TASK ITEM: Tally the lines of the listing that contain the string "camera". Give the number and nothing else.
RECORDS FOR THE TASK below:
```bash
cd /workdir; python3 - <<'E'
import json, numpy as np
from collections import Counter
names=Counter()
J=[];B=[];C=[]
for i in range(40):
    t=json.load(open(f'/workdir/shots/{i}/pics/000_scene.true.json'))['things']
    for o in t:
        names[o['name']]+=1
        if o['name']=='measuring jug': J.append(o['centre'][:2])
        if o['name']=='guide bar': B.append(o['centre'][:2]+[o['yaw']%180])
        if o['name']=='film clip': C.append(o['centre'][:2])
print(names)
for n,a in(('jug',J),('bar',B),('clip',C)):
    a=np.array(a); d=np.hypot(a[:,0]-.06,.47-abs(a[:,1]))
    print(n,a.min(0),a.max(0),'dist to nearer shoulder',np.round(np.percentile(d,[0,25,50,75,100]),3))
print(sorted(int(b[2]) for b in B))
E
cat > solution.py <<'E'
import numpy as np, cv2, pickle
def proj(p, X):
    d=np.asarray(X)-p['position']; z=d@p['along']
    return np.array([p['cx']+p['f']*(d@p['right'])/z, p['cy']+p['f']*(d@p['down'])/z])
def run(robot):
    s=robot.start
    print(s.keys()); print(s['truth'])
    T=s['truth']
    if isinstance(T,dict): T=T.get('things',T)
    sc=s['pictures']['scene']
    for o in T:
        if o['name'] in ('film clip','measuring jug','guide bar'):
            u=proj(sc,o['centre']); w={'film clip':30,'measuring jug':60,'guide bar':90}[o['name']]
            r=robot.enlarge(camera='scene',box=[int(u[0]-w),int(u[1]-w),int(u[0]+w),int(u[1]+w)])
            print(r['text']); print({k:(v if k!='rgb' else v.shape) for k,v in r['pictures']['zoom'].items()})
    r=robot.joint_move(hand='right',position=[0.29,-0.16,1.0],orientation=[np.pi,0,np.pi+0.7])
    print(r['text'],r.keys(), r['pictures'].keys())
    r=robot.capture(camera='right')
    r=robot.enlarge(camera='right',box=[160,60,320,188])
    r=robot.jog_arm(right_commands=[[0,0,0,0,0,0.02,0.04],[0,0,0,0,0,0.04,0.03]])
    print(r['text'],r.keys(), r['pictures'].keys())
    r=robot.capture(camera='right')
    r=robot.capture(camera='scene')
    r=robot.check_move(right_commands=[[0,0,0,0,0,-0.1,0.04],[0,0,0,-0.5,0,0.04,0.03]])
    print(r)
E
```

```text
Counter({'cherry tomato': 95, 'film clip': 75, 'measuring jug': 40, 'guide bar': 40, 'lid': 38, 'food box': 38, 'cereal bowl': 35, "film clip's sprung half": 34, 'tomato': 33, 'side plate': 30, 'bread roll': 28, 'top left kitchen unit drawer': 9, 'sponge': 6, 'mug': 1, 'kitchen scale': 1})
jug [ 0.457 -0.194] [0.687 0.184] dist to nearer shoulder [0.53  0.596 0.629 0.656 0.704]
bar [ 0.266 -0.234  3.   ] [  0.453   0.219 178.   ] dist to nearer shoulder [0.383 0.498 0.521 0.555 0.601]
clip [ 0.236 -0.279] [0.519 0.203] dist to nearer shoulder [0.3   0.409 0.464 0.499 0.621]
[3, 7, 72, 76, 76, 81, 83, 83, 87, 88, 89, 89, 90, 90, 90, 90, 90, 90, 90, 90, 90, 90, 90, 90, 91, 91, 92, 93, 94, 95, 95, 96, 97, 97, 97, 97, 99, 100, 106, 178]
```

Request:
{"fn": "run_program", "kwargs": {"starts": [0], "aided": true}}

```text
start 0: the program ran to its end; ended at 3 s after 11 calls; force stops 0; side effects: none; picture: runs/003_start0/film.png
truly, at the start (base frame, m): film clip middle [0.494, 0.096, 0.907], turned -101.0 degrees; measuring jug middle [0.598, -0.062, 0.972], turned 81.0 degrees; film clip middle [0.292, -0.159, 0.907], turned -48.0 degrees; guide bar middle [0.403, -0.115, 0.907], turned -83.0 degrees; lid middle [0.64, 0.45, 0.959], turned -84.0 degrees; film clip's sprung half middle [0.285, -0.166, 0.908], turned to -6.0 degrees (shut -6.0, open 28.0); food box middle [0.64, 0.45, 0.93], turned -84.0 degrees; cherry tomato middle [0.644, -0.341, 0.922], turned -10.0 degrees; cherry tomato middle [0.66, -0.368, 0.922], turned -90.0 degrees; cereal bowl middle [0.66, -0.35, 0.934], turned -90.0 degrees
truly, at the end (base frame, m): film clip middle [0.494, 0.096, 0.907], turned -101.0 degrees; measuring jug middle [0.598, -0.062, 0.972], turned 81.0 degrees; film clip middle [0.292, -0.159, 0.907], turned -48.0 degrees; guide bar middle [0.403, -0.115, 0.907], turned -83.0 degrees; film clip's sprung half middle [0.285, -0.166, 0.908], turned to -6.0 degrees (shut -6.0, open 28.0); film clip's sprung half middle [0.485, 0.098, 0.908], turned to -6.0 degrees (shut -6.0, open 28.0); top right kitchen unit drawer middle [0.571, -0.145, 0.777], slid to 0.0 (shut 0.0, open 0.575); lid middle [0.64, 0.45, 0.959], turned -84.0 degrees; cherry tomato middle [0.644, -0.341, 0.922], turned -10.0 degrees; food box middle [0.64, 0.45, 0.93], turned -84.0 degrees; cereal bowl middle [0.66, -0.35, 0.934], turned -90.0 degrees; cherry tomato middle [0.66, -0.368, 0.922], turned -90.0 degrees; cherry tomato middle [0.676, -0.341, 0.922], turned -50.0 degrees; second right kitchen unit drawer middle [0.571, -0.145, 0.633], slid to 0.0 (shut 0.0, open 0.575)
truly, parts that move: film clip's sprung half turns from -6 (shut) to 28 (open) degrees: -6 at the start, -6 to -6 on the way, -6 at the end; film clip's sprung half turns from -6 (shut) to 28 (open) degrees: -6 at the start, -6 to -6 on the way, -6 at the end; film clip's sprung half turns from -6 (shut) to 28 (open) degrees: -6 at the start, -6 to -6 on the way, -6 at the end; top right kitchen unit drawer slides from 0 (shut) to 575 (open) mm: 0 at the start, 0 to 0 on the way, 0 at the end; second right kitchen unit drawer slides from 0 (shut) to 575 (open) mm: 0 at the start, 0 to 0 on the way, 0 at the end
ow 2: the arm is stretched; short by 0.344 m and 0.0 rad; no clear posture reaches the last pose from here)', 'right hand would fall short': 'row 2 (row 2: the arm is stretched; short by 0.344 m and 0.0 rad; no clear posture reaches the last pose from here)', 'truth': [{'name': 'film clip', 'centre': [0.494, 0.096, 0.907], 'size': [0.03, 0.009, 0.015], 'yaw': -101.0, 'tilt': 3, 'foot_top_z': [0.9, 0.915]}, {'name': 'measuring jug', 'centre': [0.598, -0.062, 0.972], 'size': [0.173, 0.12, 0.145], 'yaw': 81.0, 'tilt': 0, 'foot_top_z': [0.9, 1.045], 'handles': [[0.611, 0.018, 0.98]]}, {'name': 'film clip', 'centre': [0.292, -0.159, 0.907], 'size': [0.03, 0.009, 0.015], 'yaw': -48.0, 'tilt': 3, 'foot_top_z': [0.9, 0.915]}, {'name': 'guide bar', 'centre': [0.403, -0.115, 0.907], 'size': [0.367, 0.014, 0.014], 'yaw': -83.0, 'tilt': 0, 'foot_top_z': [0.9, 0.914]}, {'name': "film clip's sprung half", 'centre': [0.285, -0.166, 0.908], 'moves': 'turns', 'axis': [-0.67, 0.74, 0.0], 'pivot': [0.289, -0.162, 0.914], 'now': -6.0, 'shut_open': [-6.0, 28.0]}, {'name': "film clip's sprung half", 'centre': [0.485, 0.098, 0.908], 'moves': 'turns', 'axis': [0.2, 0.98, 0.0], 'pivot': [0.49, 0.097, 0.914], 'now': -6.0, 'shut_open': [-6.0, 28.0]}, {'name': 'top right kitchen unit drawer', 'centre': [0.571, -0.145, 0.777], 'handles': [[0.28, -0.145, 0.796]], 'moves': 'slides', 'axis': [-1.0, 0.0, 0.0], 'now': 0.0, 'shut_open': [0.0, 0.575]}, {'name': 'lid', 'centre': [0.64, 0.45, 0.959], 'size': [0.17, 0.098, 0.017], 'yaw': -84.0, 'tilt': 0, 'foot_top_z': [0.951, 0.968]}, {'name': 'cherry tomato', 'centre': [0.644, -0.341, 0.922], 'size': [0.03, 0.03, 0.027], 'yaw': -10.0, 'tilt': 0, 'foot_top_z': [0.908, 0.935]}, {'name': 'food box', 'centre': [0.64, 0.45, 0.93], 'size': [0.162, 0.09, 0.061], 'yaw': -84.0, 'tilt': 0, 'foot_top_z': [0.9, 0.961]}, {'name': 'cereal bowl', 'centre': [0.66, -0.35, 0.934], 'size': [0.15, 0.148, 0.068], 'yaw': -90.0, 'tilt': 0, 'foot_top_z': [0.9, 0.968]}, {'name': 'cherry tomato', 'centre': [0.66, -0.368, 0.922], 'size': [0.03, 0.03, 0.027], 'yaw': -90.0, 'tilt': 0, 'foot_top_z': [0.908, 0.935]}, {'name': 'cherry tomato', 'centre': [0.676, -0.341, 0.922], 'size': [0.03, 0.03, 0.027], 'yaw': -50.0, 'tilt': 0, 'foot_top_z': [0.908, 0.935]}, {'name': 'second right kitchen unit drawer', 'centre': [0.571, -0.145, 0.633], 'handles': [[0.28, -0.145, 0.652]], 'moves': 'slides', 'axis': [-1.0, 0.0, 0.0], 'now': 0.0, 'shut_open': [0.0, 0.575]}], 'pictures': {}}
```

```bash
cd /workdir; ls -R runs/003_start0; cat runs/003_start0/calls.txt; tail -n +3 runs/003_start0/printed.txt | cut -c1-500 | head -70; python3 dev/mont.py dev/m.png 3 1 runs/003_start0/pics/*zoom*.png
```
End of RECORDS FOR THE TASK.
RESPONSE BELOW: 5